Anderzijds bestaat de notie van menselijke waardigheid als collectief en deze notie zou in het geval van xenotransplantatie kunnen botsen met de notie van menselijke waardigheid als autonomie. Menselijke waardigheid kan gezien worden als een collectief en fundamenteel recht dat de bescherming tegen objectivering van de mensheid waarborgt. Deze opvatting kan echter botsen met de vrijheden van de individuele mensenrechten, indien deze inbreuk maken op het mensbeeld dat ten grondslag ligt aan de mensenrechten. Het is dan de vraag of xenotransplantatie een inbreuk maakt op het mensbeeld en daarmee de menselijke waardigheid schendt. De politiek slaat deze  fundamentele vraagstukken echter over en gaat slechts in op de gezondheidsrisico’s omtrent xenotransplantatie.
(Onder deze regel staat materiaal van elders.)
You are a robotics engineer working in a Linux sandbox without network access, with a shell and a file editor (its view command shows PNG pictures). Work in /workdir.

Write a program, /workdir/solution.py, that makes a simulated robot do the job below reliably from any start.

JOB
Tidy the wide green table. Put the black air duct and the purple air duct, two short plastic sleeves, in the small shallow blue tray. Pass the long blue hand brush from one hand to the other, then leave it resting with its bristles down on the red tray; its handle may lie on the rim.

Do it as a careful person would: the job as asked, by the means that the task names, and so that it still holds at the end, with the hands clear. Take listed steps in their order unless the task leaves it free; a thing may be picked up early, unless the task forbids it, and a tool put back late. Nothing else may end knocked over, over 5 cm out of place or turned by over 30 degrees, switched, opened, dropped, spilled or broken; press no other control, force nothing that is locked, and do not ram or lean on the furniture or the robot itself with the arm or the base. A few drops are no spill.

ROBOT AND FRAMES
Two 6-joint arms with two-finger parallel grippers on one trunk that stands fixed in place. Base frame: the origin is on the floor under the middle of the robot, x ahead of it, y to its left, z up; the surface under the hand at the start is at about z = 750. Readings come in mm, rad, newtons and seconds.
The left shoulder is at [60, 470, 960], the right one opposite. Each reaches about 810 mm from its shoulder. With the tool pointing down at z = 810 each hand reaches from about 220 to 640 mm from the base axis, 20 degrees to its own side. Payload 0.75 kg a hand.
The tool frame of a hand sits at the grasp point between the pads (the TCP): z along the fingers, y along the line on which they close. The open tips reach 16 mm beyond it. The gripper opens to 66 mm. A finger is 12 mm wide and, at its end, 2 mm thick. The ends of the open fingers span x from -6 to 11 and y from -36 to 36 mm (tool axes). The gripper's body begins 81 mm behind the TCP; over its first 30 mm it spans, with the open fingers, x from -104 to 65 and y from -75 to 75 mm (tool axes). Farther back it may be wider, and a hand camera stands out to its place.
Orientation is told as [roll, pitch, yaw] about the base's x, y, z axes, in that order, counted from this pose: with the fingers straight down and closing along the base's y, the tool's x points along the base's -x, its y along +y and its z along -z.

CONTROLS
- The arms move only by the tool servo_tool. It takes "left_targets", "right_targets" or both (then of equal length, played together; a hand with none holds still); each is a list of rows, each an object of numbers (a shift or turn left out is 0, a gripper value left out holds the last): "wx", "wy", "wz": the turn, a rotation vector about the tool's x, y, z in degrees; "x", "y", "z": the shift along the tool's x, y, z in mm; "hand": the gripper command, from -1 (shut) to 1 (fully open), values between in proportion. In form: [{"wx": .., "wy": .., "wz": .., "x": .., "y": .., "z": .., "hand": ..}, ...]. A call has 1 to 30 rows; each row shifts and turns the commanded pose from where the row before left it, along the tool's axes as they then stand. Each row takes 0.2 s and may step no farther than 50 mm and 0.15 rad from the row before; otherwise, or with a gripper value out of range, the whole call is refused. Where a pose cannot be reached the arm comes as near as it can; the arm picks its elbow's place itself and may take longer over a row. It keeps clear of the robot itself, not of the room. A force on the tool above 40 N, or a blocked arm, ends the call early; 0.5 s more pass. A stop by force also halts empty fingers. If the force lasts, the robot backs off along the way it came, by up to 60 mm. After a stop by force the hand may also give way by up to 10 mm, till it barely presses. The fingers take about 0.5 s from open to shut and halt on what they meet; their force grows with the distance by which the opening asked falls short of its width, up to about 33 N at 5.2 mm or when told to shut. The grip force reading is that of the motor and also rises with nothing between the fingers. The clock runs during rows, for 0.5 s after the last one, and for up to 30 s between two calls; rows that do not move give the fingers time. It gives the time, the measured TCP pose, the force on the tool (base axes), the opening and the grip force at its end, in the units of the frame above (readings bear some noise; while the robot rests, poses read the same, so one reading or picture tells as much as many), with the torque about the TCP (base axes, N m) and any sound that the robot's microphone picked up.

Het belang van de fundamentele discussie

Uiteraard is het van groot belang om deze gezondheidsrisico’s nauwgezet te volgen, maar deze risico’s zullen in de loop der jaren opgelost kunnen worden, waardoor dit bezwaar niet meer zal gelden. Het is van groot belang dat men - voorafgaand aan een eventuele introductie van een omstreden technologie - een ethische discussie voert, zodat men niet halverwege het wetgevingsproces de ethische dilemma’s ontdekt. De Toeslagenaffaire leert ons immers waar een gebrek aan ethische reflectie toe kan leiden.

Uit de memorie van toelichting blijkt dat de politiek geheel voorbij is gegaan aan de notie van menselijke waardigheid. Deze discussie zou echter de basis moeten vormen van alle discussies, aangezien menselijke waardigheid de basis is van alle fundamentele menselijke vrijheden en bescherming biedt tegen dehumaniserende behandelingen. Het is de erkenning van de waarde van het menselijk leven en indien men deze discussie zou overs[i]laan, dan zou men de waarde van het menselijk leven ook overslaan.

Door technologische ontwikkelingen zoals xenotransplantatie vervagen de grenzen van ons huidige vastomlijnde begrip van ‘mens-zijn’. Daar waar een mens vroeger volledig door de natuur bepaald was, kan de mens door xenotransplantatie niet-menselijke eigenschappen verkrijgen. Hoe zou het zijn als een mens meerdere organen van een dier zou overnemen? Hoe ver rijkt ons recht op maakbaarheid? Men dient zich af te vragen of dergelijke aanpassingen leiden tot een fundamentele aantasting van ons mens-zijn, want een dergelijke aantasting raakt niet slechts het individu dat xenotransplantatie ondergaat. Het tast ook het algemene mensbeeld als fundament van de maatschappij aan.

Conclusie

Kortom, het is onbevredigend en onaanvaardbaar dat de politiek xenotransplantatie slechts bediscussieerd in het licht van de medische risico’s. De discussie over het verband tussen xenotransplantatie en menselijke waardigheid is een complexe en rijke discussie die vele kanten op kan gaan. Wellicht is de conclusie van de discussie dat xenotransplantatie en menselijke waardigheid onder bepaalde voorwaarden hand in hand gaan, maar een eventuele opheffing van het verbod kan slechts geschieden na een fundamentele discussie over de betekenis van mens-zijn en menselijke waardigheid.